La lavorazione era limitata alla sola trattura e torcitura del filo serico per la produzione dell'”organzino” e non riguardava la fase della tessitura che era demandata ai grandi capitali stranieri che operavano sul mercato di Lione e Londra. 

Alle operazioni della trattura e della torcitura erano impiegate quasi esclusivamente donne e bambini che, per la destrezza delle loro dita e soprattutto per il basso costo della loro manodopera, erano considerati soggetti preferibili.

L’ORGANIZZAZIONE DEL LAVORO

Gli uomini erano prevalentemente occupati nei lavori di manutenzione ordinaria e straordinaria delle macchine e delle caldaie a vapore. La totale assenza delle norme igieniche elementari, i vapori malsani emanati dalle vasche di macerazione del bozzoli, la rumorosità delle macchine rendevano il lavoro in filanda un lavoro assai ingrato. 

La catena lavorativa si svolgeva in spazi angusti inadeguati, edificati su misura delle macchine in spregio alle norme di sicurezza basilari. Ne conseguiva un lavoro infernale che metteva a dura prova le maestranze femminili le quali, in grande numero, rinunciavano persino alla funzione procreatrice. Come riscontro visivo, all’esterno della filanda, il nuovo paesaggio industriale si popolava di grossi edifici e filatoi.

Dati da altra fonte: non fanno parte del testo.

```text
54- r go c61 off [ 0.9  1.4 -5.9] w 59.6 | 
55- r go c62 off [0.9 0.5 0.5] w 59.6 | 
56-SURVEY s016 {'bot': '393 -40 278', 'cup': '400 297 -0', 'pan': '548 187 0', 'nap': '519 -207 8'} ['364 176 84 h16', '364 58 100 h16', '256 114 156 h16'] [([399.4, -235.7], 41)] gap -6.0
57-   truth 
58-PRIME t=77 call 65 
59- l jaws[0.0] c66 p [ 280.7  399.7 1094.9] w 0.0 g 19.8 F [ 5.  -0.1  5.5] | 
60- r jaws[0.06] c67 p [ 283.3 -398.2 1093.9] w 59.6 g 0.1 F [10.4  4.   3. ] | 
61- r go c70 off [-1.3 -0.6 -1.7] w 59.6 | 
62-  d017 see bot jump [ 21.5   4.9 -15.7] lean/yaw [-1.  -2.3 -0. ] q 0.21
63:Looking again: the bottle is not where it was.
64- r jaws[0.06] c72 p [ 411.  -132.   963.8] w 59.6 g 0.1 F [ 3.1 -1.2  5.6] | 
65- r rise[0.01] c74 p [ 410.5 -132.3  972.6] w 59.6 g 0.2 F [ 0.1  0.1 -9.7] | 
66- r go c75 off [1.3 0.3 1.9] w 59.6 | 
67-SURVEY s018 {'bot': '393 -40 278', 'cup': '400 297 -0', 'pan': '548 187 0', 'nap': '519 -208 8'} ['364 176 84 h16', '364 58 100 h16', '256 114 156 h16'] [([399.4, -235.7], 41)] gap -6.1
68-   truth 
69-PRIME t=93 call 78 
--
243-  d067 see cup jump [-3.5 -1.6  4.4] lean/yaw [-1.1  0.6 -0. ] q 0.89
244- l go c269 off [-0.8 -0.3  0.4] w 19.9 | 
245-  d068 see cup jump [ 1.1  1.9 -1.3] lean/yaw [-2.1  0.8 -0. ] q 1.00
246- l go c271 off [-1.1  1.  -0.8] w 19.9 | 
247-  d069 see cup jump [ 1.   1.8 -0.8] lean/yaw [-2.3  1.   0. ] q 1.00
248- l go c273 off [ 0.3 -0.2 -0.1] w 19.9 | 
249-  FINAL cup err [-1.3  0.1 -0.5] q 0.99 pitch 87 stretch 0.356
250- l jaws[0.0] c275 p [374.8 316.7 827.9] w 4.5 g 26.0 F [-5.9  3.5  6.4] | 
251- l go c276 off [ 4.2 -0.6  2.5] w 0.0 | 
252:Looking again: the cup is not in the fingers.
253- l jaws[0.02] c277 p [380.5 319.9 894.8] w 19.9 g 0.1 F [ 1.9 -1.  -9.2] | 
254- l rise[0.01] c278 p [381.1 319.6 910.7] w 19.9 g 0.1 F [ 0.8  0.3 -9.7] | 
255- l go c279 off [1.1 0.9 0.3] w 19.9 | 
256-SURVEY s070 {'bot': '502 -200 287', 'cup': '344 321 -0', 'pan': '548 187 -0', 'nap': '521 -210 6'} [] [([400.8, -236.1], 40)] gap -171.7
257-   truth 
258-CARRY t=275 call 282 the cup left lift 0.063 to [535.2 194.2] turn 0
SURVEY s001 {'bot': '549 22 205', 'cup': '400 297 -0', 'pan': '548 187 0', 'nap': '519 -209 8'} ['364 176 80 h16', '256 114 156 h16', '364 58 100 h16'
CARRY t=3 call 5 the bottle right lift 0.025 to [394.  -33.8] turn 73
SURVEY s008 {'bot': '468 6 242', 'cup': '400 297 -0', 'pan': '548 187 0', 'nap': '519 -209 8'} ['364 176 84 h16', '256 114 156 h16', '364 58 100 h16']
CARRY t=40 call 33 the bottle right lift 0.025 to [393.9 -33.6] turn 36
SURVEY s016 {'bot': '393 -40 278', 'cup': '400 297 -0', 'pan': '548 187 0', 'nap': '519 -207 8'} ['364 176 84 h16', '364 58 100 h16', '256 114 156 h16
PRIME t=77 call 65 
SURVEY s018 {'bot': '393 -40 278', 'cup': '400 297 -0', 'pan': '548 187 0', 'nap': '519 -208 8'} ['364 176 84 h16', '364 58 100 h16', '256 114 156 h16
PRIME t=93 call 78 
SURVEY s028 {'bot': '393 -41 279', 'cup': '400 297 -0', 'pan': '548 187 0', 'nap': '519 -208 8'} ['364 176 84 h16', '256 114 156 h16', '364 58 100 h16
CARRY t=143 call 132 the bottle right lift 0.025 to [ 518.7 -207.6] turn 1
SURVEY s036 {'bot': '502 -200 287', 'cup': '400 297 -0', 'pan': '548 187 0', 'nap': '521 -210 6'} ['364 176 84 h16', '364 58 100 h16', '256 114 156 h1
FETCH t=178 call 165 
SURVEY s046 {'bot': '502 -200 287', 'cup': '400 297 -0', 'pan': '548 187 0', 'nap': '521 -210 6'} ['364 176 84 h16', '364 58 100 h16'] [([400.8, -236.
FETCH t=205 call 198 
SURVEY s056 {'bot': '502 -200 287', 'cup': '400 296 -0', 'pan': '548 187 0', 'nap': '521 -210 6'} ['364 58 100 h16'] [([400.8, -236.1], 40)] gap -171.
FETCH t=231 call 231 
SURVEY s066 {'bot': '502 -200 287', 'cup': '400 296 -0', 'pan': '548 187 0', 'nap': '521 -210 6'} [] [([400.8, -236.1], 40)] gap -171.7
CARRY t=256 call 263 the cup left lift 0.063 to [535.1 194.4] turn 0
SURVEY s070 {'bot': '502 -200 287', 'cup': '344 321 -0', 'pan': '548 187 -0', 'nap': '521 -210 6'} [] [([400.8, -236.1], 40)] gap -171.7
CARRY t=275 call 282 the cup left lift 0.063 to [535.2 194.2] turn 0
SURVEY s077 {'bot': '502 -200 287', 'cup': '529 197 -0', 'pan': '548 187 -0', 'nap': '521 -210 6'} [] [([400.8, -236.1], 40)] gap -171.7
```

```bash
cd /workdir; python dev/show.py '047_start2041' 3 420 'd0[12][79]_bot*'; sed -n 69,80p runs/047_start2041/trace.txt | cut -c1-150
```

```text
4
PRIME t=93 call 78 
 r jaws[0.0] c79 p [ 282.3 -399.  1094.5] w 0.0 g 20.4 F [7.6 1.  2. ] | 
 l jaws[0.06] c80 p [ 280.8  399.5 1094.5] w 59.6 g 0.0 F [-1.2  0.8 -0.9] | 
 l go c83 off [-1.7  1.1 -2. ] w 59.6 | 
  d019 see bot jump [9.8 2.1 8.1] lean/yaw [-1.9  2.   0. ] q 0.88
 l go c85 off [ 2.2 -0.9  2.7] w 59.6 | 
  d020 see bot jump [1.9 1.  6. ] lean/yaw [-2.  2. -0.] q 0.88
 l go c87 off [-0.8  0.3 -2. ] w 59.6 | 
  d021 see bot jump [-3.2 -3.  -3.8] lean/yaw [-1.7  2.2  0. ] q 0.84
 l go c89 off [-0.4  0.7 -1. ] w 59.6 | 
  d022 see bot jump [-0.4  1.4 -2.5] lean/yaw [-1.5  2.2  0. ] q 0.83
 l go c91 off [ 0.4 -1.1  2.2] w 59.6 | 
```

Nella fase della trattura si traeva direttamente il filo serico dal bozzolo. L’operazione, che inizialmente veniva eseguita manualmente con una scopina di saggina, fu in seguito meccanizzata. Si traevano simultaneamente più fili serici con l’impiego di bracci meccanici dotati di una spazzola di saggina roteante su se stessa. Essi provvedevano a raccogliere i filamenti del bozzolo e ad inoltrarli, attraverso asole di ceramica, su aspi raccoglitori. I fili così raccolti, sottoposti a una prima fase di pulitura ed asciugatura, venivano poi abbinati fra di loro e torti e ritorti più volte in senso contrario per acquistare consistenza ed elasticità.

 

LENTATE SUL SEVESO: IL “CASINO CAJRATI MIRABELLA” 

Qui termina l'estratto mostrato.